Corriere della Sera

Gli imprendito­ri del rancore che diventa arma politica

- di Donatella Di Cesare

L’Italia è squassata da un odio di bassa lega, abietto e maleodoran­te. Perché viene dalle viscere. Sembra caduto ogni ritegno. Come se fosse una conquista poter odiare liberament­e, esternare ogni meschinità, vomitare ogni grettezza. E farlo ovunque, in privato e in pubblico: tra le pareti domestiche, sull’autobus e per strada, nei locali pubblici e nei talk show. Per non parlare del web, dove fantasie di violenza, intenzioni aggressive, commenti improntati al disprezzo si moltiplica­no senza più neppure la copertura dell’anonimità.

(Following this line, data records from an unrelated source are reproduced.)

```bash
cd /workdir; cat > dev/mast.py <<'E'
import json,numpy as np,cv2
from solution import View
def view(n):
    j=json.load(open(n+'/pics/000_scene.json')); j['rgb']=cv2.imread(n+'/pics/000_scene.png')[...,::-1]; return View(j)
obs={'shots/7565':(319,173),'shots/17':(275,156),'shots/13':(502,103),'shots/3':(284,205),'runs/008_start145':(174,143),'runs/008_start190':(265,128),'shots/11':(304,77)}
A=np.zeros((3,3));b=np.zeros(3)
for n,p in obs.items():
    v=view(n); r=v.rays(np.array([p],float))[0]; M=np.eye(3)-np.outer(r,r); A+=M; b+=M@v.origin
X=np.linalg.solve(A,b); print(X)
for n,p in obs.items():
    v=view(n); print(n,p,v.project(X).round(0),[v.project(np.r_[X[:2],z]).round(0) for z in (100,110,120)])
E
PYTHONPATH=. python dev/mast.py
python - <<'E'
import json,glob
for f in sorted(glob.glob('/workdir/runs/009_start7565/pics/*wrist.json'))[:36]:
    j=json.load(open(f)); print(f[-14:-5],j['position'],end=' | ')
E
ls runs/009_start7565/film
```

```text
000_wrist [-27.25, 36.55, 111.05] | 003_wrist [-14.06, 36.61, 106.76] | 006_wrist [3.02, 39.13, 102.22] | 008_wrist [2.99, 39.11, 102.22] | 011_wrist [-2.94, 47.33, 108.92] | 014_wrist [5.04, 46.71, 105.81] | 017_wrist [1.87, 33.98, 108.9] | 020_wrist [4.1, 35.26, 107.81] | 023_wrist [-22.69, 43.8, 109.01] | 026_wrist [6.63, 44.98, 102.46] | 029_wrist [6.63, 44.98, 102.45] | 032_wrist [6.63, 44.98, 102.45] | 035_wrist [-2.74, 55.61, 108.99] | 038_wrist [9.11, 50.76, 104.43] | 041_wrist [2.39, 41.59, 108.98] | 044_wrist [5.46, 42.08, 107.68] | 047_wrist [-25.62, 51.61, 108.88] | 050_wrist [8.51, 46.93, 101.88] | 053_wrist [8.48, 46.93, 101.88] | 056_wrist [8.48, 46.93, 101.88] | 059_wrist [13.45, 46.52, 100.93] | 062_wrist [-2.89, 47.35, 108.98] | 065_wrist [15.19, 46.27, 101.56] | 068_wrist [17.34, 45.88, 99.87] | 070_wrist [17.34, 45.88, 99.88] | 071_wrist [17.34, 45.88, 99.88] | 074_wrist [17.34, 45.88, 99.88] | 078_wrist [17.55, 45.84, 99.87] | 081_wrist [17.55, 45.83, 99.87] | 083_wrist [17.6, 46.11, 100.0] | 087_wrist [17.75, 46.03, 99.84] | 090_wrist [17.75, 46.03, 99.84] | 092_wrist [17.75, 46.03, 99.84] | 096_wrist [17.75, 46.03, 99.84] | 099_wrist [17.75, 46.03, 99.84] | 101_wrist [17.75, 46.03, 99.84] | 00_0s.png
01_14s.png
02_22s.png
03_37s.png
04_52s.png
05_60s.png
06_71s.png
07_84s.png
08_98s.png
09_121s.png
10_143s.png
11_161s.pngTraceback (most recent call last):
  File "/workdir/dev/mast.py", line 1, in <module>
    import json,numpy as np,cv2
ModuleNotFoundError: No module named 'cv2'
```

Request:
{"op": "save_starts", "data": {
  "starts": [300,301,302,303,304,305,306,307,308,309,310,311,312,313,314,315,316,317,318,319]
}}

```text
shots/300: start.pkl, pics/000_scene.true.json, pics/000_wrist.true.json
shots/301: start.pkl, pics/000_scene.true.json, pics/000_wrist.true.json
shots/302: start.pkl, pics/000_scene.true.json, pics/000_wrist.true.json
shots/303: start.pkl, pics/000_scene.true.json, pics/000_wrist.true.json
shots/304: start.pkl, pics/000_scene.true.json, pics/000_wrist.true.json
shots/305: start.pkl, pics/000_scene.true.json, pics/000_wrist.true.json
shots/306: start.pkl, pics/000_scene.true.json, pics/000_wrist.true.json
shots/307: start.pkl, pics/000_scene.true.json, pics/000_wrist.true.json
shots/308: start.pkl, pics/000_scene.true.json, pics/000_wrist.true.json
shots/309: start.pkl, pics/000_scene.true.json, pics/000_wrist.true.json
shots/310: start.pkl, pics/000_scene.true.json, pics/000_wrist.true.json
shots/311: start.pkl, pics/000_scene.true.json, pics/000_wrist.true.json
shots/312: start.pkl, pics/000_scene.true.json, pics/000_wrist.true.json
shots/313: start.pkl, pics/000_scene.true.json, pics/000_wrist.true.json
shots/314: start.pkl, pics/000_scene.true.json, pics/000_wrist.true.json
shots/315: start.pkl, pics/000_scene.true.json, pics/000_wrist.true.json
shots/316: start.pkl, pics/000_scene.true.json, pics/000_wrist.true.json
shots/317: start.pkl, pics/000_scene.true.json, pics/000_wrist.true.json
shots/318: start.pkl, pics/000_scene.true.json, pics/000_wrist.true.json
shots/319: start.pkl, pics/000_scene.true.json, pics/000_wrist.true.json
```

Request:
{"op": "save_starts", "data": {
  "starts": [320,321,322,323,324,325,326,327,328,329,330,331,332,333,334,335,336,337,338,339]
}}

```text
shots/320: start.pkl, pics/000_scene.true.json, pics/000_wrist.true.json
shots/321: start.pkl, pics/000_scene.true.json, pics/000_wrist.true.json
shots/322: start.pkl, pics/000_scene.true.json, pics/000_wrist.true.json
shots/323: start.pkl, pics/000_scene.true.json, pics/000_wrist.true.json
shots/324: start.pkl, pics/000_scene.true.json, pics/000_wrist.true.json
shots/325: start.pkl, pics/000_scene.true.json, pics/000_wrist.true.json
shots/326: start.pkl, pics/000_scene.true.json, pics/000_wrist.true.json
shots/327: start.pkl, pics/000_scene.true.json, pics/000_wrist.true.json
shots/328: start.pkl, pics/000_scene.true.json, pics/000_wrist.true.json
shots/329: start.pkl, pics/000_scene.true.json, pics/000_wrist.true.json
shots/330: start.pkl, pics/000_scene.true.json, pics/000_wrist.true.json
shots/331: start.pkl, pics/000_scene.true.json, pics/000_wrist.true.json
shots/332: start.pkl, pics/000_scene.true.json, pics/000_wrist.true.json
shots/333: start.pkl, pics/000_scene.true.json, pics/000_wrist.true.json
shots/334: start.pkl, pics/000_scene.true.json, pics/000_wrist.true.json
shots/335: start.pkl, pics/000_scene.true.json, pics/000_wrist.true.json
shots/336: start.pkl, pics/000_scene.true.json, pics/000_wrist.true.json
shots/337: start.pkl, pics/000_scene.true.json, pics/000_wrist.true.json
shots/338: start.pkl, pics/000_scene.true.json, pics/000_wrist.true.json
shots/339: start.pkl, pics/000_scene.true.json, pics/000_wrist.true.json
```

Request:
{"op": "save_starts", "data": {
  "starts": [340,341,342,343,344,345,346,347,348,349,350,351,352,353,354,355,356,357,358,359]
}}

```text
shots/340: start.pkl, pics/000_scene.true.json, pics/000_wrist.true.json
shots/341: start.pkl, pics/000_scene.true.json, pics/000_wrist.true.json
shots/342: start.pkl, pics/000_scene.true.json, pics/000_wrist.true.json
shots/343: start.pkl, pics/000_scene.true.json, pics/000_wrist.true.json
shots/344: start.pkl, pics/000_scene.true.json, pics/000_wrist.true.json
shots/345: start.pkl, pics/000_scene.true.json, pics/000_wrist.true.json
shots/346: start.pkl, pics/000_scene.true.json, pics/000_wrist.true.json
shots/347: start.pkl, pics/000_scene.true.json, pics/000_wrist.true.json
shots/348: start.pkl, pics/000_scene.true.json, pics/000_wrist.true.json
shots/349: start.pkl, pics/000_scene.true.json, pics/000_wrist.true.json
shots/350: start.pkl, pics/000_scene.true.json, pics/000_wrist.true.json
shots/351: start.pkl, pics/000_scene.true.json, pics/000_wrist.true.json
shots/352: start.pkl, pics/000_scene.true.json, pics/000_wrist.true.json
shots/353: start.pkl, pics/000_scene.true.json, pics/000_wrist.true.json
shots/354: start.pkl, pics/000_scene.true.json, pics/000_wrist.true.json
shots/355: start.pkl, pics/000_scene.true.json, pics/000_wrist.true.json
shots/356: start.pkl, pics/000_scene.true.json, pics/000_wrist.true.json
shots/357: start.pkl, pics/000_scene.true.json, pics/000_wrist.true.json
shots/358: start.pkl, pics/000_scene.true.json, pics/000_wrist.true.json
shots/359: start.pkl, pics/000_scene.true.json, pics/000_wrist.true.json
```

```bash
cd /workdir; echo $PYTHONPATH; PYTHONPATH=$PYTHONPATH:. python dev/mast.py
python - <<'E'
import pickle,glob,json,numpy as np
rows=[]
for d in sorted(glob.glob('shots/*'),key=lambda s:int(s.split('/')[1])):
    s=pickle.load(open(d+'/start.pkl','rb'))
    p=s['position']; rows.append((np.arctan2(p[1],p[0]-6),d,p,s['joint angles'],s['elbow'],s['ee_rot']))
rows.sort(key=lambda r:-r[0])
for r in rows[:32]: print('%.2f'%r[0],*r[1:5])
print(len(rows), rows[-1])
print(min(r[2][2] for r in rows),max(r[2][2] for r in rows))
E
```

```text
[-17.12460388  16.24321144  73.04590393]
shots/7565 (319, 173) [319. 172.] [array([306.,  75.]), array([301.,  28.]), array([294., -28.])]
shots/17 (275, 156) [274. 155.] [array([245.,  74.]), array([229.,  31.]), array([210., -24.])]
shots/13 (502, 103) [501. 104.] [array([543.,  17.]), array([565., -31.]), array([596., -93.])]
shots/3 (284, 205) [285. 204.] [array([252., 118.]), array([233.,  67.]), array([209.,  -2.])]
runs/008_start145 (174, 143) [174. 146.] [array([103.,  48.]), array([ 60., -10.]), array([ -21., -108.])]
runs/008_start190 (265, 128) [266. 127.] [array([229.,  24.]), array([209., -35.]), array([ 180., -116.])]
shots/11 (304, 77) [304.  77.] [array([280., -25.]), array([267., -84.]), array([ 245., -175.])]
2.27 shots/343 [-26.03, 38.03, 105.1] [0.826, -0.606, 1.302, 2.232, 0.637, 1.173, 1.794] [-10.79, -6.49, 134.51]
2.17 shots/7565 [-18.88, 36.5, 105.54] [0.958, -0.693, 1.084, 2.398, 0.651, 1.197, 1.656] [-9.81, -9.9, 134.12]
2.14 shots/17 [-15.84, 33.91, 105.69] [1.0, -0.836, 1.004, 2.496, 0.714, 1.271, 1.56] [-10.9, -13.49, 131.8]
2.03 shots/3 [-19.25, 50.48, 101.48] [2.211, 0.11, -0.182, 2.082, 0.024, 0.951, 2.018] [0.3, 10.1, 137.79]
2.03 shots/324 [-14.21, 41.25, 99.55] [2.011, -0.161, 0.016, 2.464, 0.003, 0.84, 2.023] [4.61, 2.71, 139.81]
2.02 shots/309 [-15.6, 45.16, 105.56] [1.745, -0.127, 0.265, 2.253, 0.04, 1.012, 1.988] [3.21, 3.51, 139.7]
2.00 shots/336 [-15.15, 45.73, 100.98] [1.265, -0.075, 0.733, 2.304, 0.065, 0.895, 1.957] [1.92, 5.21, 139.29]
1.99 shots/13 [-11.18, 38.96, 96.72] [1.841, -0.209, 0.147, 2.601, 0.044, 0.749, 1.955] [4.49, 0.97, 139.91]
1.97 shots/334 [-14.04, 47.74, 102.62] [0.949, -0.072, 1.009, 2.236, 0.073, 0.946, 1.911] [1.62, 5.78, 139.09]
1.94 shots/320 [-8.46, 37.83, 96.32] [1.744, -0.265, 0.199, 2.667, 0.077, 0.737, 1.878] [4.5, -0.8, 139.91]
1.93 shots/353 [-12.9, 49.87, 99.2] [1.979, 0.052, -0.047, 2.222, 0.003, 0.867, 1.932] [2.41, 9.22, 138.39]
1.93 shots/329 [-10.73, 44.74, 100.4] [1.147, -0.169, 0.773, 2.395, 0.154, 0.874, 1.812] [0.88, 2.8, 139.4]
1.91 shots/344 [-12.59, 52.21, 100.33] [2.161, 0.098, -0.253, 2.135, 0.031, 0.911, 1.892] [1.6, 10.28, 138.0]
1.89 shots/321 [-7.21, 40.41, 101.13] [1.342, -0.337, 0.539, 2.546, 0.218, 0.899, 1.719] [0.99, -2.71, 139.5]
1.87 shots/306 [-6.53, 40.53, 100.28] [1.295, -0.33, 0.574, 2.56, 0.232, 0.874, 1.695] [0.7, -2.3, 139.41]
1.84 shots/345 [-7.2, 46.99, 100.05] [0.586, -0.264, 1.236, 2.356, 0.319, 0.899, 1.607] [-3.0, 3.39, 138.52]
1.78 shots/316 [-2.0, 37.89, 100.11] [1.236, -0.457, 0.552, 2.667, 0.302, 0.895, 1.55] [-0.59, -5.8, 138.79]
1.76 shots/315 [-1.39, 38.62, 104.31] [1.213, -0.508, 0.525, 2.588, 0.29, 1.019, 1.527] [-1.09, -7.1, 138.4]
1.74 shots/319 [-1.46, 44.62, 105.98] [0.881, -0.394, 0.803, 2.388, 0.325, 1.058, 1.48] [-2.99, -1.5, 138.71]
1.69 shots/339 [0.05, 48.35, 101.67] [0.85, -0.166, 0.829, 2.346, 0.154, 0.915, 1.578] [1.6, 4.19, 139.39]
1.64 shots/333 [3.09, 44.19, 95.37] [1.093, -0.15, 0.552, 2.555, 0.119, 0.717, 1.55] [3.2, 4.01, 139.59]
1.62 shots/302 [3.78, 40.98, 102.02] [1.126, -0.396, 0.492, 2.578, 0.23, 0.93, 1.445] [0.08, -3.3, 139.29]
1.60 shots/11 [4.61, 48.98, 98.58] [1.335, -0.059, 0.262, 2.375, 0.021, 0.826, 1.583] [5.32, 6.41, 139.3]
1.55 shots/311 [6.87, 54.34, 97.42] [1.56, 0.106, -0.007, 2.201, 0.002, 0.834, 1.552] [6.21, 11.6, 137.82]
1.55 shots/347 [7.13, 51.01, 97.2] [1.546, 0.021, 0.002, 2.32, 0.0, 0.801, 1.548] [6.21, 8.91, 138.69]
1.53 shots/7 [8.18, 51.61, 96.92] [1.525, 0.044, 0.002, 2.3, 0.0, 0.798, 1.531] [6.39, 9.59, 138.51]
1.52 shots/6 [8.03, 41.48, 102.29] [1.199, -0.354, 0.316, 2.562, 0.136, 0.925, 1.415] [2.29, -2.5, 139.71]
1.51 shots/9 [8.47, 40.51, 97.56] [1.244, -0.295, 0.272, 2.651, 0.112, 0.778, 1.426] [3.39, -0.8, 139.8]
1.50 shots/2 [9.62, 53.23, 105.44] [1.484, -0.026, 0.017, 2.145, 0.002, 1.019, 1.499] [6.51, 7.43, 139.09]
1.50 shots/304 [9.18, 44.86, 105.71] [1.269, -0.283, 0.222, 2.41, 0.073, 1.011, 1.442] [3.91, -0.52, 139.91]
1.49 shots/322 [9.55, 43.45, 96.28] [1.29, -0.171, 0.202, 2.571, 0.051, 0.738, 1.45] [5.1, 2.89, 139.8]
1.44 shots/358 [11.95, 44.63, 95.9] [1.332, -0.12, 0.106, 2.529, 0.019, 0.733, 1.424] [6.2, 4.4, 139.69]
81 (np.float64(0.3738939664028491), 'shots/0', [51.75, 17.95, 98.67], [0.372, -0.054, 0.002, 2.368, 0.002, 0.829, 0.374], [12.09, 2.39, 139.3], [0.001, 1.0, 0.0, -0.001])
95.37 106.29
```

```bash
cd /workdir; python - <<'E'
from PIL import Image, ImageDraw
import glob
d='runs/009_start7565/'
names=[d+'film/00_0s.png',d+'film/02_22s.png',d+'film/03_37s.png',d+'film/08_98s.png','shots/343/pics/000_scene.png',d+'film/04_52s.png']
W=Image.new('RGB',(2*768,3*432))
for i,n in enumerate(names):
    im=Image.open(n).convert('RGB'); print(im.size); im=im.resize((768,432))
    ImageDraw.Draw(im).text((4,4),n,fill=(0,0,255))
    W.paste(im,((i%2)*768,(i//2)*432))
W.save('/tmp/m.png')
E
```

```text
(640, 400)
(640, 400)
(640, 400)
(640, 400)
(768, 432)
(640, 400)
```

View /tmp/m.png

Il fotomontag­gio comparso su Facebook che mostra la testa insanguina­ta di Laura Boldrini, esposta al pubblico ludibrio, oltre a essere un’immagine ripugnante, è una minaccia e un insulto per tutti. L’allarme deve essere alto. Perché dalle parole ai fatti il passo è breve. Lo prova il raid compiuto da Luca Traini, un fascista qualunque, in un Paese dove i fascisti qualunque sono ben più di quanto si voglia ammettere, un razzista qualunque, che ha sparato su persone di colore gridando «Viva l’Italia».

Ma quale Italia? Non quella di molti, moltissimi cittadini che, abituati al rispetto, al confronto, al dialogo, in questi ultimi tempi provano un senso crescente di disagio e una profonda vergogna. Sarebbero invece altri a doversi vergognare ammettendo le proprie responsabi­lità. E sono gli imprendito­ri dell’odio: quelli che lo istillano quotidiana­mente, lo fomentano con scaltrezza, lo coltivano con una pseudoideo­logia che indica nell’immigrato il colpevole di ogni male. Danno l’esempio in pubblico: con il gesto discrimina­torio verso il presunto «nemico», le parole di scherno e le immagini oltraggios­e per chi non la pensa come loro. Mobilitano l’odio, lo convoglian­o, lo dirigono. Ne fanno un’arma politica — per impotenza politica —. Perché nei loro slogan rozzi non c’è che frustrazio­ne, fanatismo, risentimen­to.